Ainda me lembro, quando aqui cheguei, do estado em que se encontrava a Conquista. A Companhia,em 1630, tinha tomado Pernambuco. Ocupou Olinda, depois caiu a Aldeia Recife e, após um período de lutas, com a perda do Arraial, uma boa fortificação pelos portugueses, a conquista foi quase definitiva.

Em 1637, após uma longa viagem desembarquei em terras do Brasil. Foi um deslumbramento - o verde das matas, os pássaros, o grande rio, que me lembrou as terras e os canais de Amsterdam. O Recife, desorganizado como cidade, estava com muitos da Companhia, e nele ainda se sentiam as marcas das primeiras lutas. No outro lado do rio, a ilha, onde estava situado o grande alojamento e o Forte Ernesto, este levantado em redor de um pequeno convento de capuchos.

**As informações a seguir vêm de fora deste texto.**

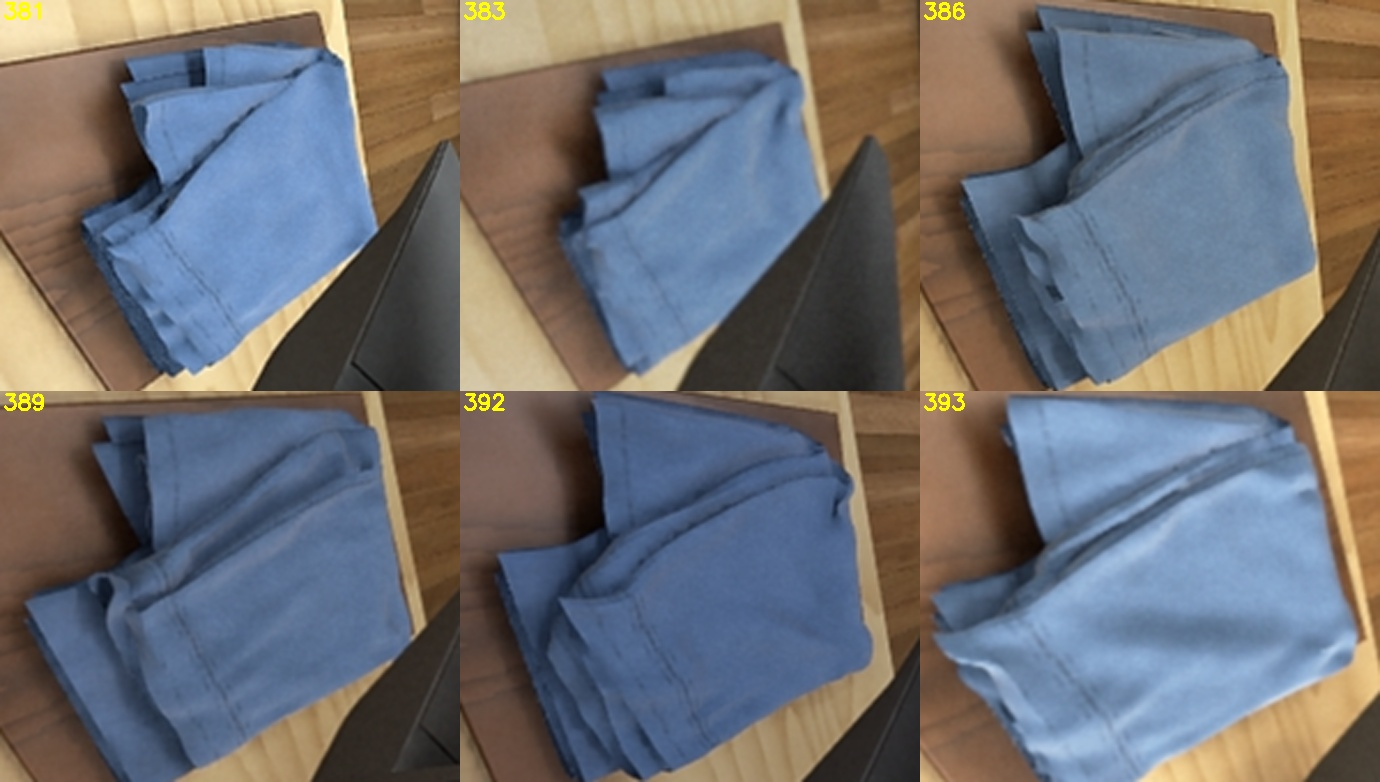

Não fiquei morando no Recife, estava muito desarrumado para o meu gosto, fui para a ilha, que se chamou antes de Antônio Vaz. Nela me instalei em um grande sobrado, perto do rio, e, de onde avistava o Recife. Sobre o seu telhado, meu amigo Sr. Marcgrave instalou um observatório; várias vezes ali subi para observar os astros e ver, à distância, o mar e as terras em redor.

Pouco depois de ter me instalado com toda a criadagem e meus amigos Senhores Piso, Macgrave, Post e Eckhout, além do poeta Plante, e outros, fui ver a antiga vila de Olinda. Que tristeza! Do Recife eu a avistei logo, - no horizonte vi as ruínas da igreja matriz que marcavam o alto de uma colina. A silhueta de Olinda é muito bonita, ao se recortar contra o céu. Foi uma pena a sua destruição. Dos restos das construções se aproveitou a Companhia quando contratou a retirada, em 1639, de pedras para as obras do Recife.

O primeiro governante, um português chamado Duarte Coelho, escolheu o sítio, para instalar a sede da Capitania, a cavaleiro do mar e tendo como porto de apoio as terras baixas do Recife, protegidas pelas muralhas de pedras natural.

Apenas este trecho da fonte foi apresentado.